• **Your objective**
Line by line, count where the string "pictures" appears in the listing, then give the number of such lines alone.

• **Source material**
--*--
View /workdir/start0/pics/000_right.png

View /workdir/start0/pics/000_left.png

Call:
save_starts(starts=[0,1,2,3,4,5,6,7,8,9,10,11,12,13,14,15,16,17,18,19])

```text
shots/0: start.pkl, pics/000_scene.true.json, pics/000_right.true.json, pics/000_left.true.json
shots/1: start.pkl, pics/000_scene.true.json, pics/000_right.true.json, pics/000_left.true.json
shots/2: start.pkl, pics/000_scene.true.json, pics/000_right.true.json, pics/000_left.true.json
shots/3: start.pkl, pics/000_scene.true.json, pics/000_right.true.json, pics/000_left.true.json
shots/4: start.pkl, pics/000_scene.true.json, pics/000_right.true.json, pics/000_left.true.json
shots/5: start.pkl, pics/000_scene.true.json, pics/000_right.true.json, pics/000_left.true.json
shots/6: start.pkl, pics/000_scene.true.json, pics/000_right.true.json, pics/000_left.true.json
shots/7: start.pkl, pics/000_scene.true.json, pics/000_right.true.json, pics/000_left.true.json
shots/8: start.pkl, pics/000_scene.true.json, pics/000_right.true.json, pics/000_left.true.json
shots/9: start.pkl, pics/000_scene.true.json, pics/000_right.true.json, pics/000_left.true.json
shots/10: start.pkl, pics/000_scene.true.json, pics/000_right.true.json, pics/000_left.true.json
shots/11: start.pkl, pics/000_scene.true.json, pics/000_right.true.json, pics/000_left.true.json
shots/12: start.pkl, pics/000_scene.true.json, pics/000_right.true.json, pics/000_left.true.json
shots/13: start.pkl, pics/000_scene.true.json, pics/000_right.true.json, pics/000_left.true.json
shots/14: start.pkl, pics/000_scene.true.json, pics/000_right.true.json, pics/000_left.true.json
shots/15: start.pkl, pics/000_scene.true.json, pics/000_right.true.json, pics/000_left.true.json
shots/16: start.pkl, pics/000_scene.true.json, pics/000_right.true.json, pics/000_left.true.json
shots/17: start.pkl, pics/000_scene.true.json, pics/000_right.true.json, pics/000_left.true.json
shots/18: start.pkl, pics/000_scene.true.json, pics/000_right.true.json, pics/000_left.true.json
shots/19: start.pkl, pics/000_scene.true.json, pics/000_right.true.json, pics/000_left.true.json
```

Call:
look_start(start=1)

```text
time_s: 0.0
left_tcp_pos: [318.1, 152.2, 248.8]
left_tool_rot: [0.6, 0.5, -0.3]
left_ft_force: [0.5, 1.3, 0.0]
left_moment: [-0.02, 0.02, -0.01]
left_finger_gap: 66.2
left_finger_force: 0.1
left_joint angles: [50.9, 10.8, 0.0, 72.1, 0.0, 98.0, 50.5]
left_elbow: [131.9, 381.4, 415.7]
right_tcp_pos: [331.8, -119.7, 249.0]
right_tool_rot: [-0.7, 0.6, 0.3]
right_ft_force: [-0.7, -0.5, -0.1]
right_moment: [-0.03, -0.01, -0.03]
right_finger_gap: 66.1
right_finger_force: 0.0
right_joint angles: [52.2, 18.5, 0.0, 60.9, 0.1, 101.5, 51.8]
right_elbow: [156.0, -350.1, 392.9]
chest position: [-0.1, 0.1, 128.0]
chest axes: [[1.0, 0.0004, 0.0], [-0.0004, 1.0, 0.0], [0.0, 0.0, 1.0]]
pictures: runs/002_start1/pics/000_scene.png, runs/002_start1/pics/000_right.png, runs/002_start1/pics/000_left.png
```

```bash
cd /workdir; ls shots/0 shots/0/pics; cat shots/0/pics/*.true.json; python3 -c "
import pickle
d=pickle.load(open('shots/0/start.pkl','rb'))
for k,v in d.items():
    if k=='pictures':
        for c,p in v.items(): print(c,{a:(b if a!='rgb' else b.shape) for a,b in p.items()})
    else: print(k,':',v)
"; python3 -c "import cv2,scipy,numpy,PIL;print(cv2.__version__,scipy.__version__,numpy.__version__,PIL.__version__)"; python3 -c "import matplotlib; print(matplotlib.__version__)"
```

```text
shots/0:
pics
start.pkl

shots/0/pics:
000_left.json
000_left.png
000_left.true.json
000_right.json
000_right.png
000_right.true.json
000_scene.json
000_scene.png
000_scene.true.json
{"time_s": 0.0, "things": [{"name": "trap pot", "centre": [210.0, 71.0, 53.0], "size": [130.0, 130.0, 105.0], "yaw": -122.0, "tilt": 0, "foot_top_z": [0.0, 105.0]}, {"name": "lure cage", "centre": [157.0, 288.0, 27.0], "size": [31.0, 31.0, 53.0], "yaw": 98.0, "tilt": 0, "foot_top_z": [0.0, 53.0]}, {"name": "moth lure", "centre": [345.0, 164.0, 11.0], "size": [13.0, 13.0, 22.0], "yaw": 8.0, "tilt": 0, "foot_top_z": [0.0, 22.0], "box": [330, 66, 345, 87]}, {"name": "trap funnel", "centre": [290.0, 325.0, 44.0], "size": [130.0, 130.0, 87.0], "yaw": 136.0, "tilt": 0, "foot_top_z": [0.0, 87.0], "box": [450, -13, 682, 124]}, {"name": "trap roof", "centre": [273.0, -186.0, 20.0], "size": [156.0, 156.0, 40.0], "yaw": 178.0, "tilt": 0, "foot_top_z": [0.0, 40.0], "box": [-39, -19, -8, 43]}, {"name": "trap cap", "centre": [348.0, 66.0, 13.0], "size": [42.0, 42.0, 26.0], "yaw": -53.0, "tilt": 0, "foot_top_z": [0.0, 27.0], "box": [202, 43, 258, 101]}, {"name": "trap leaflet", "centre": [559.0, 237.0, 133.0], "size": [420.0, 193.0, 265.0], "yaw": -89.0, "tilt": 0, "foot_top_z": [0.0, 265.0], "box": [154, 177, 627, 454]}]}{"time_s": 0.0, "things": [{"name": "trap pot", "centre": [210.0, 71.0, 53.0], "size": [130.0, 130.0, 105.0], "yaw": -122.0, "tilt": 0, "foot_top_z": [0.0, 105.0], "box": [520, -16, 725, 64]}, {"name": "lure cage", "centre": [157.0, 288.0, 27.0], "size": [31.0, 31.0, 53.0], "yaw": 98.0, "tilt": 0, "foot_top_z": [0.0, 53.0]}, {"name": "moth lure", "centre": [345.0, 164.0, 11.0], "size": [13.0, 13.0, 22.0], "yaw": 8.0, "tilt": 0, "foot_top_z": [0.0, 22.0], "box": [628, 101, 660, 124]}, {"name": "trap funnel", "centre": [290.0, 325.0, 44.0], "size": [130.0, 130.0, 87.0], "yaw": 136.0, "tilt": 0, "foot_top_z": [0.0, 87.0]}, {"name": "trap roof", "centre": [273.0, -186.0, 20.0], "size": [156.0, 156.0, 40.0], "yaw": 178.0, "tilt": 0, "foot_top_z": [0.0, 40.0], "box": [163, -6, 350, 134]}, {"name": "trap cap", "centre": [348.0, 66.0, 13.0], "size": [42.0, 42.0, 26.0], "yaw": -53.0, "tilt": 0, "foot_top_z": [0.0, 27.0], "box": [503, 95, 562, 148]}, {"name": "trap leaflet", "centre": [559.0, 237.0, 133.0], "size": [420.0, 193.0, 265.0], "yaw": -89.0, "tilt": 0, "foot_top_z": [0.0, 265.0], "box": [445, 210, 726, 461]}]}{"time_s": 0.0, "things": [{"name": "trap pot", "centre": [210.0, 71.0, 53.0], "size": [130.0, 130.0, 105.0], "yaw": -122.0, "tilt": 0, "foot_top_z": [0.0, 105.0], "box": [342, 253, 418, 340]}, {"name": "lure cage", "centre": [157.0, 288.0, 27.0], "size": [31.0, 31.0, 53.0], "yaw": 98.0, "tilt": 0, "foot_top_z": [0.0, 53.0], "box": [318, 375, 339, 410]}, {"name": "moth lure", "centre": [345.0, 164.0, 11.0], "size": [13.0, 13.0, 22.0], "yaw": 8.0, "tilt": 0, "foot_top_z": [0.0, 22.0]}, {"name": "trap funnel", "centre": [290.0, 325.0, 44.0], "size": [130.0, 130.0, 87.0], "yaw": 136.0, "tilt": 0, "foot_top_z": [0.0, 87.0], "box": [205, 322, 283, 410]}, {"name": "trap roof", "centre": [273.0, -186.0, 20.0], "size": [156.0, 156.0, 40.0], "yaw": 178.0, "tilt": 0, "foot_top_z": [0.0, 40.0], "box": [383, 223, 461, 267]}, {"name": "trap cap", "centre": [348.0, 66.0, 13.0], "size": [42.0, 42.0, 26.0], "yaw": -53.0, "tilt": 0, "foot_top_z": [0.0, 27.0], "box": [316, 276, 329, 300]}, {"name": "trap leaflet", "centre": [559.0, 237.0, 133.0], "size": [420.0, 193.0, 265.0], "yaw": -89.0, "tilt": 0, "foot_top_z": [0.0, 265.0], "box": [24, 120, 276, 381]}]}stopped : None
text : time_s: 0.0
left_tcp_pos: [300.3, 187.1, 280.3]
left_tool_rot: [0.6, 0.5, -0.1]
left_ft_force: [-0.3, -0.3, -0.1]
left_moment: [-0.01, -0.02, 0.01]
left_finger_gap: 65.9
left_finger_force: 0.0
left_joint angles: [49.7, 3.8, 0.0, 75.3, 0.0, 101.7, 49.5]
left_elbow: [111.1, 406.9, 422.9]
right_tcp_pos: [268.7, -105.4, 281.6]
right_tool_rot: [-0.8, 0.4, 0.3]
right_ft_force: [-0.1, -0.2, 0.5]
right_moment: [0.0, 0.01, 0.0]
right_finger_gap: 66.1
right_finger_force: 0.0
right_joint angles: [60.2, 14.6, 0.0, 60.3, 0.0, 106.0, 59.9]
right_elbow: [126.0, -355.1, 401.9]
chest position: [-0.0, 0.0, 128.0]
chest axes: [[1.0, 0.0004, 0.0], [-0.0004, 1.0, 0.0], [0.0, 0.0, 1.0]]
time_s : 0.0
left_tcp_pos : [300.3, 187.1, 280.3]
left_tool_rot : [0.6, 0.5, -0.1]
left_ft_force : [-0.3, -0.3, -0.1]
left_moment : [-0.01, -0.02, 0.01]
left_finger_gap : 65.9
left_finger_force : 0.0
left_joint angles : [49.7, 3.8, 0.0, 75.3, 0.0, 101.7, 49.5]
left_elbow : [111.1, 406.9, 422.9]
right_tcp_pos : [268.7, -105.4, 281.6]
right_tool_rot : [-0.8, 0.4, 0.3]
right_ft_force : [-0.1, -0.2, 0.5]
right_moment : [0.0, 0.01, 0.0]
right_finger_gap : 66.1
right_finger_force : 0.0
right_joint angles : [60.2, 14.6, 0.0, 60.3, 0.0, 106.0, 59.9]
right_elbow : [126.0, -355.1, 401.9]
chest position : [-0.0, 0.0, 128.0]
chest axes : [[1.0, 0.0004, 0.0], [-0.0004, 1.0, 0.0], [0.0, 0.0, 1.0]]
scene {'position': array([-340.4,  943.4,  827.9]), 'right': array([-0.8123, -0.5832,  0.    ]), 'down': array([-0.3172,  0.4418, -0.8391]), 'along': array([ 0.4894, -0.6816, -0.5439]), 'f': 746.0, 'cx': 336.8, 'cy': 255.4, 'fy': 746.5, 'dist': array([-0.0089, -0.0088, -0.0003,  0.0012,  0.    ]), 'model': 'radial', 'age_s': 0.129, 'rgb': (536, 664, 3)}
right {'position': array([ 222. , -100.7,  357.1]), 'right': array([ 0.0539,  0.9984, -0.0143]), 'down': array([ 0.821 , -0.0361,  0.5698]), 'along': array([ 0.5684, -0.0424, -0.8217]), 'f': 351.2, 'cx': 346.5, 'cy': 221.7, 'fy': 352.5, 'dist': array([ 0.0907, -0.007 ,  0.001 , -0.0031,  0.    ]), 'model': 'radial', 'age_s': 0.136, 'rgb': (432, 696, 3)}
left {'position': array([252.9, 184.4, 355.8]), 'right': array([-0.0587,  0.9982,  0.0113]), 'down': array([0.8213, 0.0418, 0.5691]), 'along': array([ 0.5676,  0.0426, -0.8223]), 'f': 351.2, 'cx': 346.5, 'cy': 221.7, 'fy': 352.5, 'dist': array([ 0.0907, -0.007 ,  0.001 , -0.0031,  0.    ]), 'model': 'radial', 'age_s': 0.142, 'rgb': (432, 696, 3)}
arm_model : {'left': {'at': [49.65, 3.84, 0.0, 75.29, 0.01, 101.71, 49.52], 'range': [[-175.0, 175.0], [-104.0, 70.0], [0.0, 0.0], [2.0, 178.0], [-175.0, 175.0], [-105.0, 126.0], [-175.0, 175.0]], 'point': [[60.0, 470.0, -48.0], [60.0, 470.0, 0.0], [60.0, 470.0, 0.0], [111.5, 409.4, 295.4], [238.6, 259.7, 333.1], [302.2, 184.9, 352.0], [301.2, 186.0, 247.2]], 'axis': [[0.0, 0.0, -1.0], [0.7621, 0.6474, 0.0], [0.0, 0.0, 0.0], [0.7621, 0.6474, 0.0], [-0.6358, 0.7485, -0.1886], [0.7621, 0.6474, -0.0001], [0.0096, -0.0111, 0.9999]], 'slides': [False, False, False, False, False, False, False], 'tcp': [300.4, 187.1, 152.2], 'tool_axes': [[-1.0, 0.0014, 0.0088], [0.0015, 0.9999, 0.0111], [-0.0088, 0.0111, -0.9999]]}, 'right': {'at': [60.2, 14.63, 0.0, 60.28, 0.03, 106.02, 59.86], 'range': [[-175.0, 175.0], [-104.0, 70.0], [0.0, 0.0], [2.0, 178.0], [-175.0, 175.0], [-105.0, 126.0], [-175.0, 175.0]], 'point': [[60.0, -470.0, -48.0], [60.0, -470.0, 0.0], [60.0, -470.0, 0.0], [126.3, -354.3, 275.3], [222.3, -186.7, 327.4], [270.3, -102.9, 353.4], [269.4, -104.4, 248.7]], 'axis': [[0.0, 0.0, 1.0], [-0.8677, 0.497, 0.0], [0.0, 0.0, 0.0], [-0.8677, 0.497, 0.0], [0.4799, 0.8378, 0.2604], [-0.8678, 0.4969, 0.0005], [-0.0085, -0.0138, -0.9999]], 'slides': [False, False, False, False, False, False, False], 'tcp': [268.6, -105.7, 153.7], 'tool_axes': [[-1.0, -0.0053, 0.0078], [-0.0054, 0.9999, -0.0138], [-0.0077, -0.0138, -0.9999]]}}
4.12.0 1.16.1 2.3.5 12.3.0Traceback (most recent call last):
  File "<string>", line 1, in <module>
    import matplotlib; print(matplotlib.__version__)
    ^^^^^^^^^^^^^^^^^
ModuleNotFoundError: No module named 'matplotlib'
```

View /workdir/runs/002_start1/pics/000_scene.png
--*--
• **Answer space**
2